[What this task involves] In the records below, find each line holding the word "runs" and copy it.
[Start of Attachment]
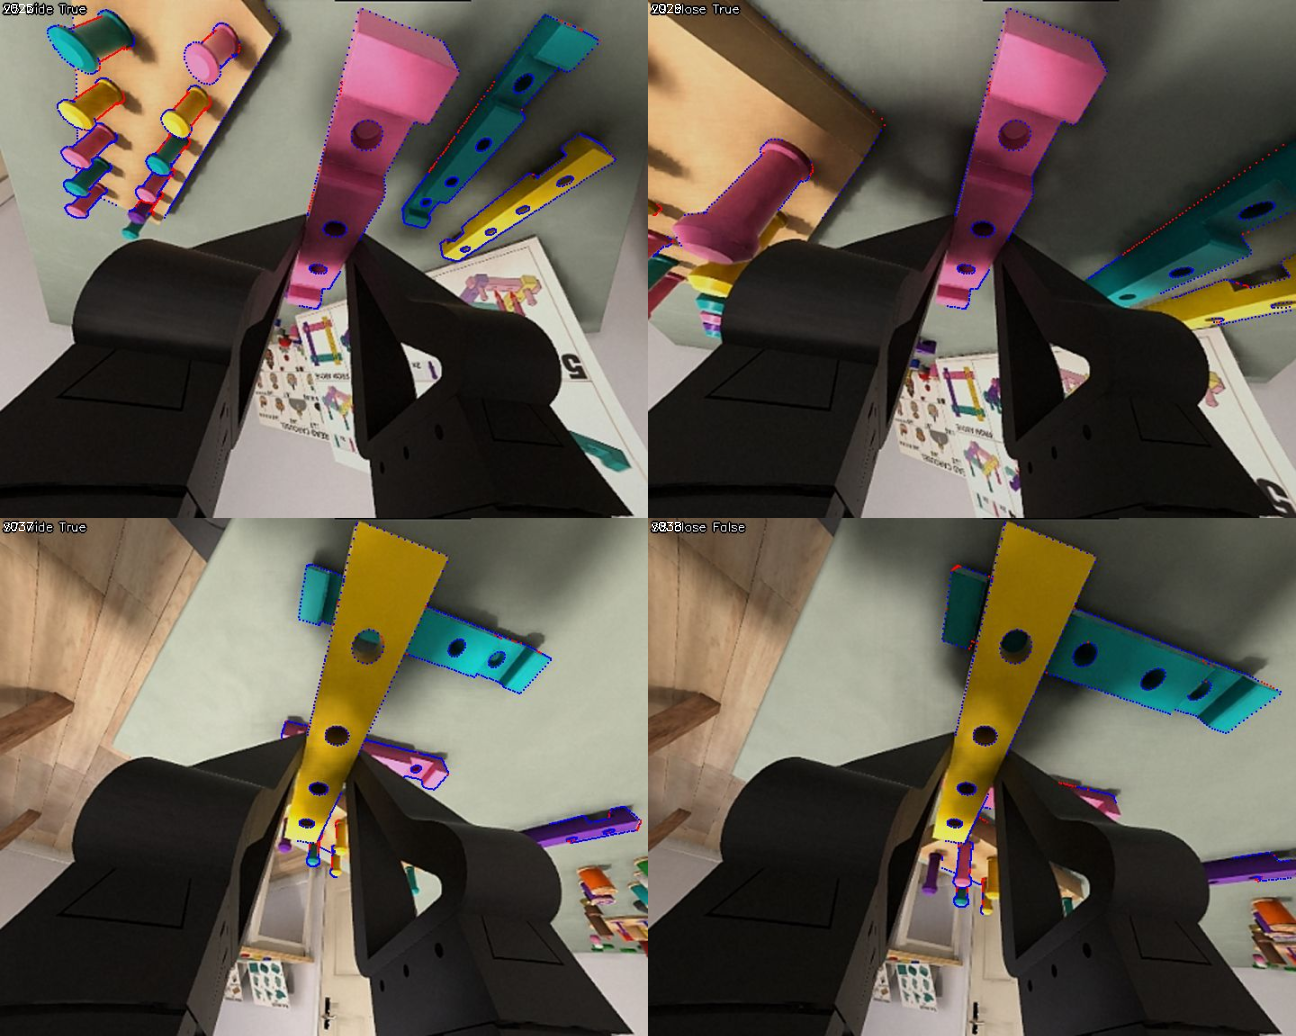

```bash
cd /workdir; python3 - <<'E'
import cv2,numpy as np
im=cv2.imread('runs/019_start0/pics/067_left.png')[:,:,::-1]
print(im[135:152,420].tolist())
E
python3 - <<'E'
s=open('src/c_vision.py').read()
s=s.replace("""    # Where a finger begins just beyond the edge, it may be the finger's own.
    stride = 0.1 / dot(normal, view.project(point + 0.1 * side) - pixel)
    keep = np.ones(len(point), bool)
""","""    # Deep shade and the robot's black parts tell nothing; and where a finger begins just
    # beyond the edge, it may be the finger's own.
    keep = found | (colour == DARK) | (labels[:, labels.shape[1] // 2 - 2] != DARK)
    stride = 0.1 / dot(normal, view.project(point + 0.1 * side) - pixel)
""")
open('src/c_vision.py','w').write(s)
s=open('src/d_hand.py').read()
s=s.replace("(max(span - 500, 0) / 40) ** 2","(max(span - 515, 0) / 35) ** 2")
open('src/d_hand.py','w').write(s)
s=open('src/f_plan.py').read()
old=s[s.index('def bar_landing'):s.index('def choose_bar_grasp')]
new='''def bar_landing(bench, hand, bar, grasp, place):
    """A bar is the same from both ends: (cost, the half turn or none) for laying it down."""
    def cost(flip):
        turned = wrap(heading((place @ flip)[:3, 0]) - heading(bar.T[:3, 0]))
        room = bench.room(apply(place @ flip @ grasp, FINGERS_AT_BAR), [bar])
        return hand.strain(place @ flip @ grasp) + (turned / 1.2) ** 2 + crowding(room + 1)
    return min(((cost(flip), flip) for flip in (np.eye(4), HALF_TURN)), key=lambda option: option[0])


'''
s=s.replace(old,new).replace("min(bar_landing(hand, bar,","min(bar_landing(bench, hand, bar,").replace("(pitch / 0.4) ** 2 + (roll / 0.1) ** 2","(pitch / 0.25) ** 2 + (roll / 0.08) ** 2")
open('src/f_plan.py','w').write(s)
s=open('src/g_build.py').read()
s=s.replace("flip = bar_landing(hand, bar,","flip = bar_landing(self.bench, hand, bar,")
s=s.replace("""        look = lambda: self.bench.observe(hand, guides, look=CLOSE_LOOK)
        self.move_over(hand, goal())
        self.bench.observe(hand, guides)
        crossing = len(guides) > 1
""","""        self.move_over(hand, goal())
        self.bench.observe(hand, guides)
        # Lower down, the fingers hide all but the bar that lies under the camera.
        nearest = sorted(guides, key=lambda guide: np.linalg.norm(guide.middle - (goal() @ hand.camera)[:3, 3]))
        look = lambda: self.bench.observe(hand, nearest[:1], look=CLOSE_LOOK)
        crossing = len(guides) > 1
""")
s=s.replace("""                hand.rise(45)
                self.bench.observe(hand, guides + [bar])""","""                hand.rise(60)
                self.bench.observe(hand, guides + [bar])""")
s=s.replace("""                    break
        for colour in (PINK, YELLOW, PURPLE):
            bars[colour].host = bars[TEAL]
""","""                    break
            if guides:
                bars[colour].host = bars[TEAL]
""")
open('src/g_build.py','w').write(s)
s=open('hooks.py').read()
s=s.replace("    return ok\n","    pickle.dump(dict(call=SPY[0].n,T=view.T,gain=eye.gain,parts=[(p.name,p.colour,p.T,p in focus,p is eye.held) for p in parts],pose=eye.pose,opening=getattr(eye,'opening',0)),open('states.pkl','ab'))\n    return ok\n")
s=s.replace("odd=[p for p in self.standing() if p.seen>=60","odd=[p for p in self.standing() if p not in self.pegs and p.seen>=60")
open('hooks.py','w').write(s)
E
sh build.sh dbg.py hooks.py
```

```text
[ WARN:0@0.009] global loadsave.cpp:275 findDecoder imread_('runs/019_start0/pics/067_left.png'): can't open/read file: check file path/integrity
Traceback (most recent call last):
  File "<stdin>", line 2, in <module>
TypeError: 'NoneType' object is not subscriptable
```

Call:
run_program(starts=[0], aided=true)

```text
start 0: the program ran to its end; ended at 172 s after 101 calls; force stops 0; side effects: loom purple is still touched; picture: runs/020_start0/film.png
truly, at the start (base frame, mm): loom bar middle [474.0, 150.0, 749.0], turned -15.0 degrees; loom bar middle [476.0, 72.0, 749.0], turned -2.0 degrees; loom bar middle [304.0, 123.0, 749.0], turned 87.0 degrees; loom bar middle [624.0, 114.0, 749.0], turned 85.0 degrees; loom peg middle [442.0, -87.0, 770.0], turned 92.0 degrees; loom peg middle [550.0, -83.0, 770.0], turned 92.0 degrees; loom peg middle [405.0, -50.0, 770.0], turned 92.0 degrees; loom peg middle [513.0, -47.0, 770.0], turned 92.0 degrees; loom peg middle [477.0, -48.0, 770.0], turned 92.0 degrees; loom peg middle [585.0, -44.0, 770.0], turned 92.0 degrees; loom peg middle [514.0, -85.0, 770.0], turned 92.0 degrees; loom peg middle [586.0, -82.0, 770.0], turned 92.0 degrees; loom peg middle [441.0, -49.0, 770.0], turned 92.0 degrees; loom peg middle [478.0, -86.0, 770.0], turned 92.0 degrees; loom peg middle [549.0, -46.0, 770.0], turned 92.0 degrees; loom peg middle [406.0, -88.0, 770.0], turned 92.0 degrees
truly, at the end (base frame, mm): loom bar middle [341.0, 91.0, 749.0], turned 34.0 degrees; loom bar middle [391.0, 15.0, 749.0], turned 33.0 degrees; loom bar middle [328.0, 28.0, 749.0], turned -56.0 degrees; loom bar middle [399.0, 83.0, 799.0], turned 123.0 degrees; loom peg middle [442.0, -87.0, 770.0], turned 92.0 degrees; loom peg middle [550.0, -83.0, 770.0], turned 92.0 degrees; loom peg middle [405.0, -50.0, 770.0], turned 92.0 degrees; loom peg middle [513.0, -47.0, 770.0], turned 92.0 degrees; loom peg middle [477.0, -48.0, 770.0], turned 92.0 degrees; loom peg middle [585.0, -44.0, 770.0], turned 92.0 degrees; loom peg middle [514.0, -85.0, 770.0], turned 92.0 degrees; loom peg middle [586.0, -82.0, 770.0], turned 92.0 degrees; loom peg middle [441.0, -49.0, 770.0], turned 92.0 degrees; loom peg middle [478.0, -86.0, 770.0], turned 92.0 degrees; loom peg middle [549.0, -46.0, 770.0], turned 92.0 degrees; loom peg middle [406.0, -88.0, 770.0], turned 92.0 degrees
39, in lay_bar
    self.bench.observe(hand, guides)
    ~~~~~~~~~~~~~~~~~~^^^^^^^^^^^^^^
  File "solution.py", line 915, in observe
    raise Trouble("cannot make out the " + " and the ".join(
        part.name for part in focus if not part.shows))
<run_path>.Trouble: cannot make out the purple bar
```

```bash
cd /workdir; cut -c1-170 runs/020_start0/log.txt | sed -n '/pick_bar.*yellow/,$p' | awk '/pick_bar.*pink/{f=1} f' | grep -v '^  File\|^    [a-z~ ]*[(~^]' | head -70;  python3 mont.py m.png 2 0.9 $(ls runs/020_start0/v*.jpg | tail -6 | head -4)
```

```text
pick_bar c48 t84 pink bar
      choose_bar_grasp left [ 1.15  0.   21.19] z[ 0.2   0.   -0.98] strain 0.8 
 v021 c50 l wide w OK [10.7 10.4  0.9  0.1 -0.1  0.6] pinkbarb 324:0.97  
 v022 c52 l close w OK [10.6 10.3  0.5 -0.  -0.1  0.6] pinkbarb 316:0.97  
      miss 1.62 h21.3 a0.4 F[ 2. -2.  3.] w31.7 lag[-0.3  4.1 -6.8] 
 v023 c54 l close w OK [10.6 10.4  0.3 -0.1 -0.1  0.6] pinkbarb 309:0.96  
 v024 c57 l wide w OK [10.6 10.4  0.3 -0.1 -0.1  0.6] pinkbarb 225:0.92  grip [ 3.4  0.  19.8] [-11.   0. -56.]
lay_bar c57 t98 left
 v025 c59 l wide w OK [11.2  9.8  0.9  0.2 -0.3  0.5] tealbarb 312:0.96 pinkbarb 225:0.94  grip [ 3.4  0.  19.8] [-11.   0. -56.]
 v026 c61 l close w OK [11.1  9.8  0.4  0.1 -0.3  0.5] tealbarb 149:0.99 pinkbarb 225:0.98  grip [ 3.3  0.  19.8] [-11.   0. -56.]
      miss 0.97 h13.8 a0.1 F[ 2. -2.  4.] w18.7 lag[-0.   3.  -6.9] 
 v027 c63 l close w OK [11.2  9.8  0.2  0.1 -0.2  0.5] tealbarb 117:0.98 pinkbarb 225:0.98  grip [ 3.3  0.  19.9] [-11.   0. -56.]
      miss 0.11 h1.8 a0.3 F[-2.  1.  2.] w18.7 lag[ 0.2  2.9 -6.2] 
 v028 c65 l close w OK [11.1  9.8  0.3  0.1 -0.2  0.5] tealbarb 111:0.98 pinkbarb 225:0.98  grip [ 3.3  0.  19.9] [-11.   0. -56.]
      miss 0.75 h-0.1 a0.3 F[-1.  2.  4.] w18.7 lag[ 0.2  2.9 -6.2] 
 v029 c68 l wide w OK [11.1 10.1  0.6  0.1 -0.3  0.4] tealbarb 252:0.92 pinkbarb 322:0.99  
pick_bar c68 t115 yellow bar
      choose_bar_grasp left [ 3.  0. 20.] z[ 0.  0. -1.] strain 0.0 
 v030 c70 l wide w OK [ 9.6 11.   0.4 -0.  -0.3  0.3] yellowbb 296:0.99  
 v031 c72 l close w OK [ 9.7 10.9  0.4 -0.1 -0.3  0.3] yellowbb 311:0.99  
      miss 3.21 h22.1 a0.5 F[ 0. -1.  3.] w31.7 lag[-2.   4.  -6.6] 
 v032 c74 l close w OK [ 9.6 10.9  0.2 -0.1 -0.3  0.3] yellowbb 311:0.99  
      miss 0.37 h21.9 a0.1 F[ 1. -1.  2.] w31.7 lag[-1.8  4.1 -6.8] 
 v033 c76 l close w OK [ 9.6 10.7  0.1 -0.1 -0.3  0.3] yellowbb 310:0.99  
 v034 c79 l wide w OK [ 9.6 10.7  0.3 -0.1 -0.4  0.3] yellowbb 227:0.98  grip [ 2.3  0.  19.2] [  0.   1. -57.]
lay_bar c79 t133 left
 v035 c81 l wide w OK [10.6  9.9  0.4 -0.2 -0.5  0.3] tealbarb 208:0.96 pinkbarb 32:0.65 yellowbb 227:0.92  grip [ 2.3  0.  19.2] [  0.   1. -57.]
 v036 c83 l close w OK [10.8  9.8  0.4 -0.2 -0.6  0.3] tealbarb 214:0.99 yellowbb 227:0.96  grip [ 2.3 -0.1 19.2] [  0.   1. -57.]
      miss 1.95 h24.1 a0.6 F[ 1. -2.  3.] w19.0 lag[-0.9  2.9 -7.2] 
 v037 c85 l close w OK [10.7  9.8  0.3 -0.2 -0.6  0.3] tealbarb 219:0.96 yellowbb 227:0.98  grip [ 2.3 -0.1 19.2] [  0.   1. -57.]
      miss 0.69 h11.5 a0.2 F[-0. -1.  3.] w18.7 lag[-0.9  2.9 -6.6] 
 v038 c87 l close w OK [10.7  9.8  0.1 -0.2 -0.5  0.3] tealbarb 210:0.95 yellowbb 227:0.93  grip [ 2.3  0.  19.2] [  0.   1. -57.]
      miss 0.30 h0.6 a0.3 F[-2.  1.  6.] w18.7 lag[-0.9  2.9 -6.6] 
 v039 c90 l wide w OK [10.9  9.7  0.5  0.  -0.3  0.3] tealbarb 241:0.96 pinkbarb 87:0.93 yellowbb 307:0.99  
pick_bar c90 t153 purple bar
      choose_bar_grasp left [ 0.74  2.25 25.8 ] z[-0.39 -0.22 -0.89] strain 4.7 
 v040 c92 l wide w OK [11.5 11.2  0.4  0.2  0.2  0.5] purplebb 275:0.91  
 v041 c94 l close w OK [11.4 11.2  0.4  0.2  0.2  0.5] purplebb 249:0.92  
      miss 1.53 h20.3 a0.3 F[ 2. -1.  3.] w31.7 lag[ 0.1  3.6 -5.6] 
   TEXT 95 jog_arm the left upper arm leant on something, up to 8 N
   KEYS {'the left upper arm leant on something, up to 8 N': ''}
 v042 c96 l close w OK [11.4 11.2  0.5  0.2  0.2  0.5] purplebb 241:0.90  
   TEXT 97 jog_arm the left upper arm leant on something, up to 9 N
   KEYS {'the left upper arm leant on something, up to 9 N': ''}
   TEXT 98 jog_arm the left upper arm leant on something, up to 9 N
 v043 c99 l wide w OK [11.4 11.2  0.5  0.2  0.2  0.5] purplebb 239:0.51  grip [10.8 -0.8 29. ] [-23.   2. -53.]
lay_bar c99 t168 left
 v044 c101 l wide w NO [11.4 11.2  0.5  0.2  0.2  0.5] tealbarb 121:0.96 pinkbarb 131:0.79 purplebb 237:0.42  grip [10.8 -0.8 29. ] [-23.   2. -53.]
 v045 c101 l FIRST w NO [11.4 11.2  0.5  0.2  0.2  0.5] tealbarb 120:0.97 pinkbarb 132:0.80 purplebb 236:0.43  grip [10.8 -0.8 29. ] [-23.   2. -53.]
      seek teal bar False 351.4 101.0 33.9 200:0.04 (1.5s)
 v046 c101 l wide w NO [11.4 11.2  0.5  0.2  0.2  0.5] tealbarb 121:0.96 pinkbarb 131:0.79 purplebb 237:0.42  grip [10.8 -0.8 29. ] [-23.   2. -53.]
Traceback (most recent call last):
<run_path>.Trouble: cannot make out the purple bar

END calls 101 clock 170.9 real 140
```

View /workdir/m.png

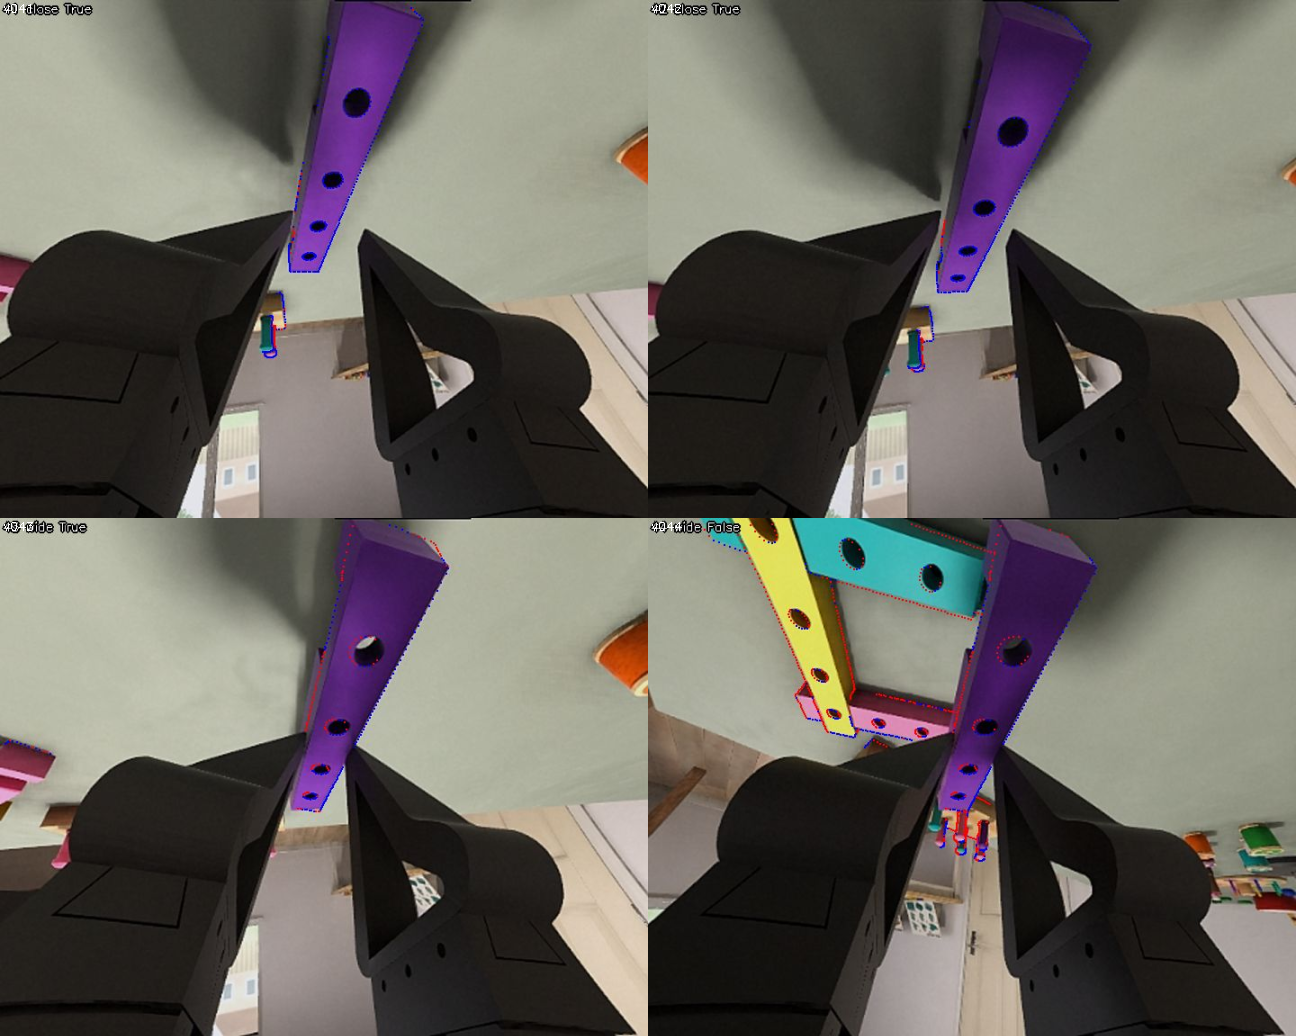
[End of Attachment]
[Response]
im=cv2.imread('runs/019_start0/pics/067_left.png')[:,:,::-1]
[ WARN:0@0.009] global loadsave.cpp:275 findDecoder imread_('runs/019_start0/pics/067_left.png'): can't open/read file: check file path/integrity
start 0: the program ran to its end; ended at 172 s after 101 calls; force stops 0; side effects: loom purple is still touched; picture: runs/020_start0/film.png
cd /workdir; cut -c1-170 runs/020_start0/log.txt | sed -n '/pick_bar.*yellow/,$p' | awk '/pick_bar.*pink/{f=1} f' | grep -v '^  File\|^    [a-z~ ]*[(~^]' | head -70;  python3 mont.py m.png 2 0.9 $(ls runs/020_start0/v*.jpg | tail -6 | head -4)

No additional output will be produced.